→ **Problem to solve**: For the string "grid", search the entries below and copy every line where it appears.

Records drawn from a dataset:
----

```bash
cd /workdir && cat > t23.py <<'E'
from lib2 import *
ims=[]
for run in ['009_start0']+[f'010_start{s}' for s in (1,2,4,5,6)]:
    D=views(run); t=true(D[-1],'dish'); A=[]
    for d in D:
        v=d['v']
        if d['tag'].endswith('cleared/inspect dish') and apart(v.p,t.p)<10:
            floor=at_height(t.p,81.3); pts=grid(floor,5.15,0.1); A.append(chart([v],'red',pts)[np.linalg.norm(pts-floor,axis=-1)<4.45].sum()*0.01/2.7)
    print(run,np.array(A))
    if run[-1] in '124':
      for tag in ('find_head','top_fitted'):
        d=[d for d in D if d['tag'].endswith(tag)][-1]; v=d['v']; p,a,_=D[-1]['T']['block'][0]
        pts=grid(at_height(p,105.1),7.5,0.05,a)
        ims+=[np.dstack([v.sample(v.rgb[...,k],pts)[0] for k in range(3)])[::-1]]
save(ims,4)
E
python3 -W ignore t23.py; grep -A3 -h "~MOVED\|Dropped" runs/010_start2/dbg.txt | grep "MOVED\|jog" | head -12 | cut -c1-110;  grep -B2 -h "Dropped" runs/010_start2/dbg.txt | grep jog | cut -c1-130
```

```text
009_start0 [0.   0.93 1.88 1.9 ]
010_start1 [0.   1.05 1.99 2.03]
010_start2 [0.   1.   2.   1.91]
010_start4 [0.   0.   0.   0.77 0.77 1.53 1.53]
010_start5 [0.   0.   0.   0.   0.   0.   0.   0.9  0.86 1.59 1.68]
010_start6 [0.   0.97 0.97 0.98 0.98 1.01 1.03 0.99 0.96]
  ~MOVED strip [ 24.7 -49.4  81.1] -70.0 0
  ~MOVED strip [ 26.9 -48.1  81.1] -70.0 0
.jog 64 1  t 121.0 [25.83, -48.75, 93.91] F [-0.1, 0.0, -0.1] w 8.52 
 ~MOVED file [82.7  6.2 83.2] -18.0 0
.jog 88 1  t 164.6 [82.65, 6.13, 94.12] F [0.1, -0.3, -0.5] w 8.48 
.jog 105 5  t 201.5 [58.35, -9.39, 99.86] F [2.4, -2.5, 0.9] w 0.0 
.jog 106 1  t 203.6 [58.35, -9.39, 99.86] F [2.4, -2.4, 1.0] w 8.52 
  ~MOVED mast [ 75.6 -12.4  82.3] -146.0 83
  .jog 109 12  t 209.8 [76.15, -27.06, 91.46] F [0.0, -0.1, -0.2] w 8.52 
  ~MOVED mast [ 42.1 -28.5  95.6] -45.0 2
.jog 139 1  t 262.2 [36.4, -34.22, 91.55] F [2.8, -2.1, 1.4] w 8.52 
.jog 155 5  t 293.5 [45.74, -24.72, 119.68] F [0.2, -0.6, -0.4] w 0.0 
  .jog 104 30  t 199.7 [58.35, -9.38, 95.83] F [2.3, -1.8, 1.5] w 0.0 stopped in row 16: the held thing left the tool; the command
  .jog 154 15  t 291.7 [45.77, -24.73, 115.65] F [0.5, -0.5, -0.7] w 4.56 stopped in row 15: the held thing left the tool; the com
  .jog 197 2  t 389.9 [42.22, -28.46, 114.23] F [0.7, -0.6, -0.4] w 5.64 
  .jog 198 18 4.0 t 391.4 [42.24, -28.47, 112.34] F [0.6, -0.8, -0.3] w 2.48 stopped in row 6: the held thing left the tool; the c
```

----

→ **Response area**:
            floor=at_height(t.p,81.3); pts=grid(floor,5.15,0.1); A.append(chart([v],'red',pts)[np.linalg.norm(pts-floor,axis=-1)<4.45].sum()*0.01/2.7)
        pts=grid(at_height(p,105.1),7.5,0.05,a)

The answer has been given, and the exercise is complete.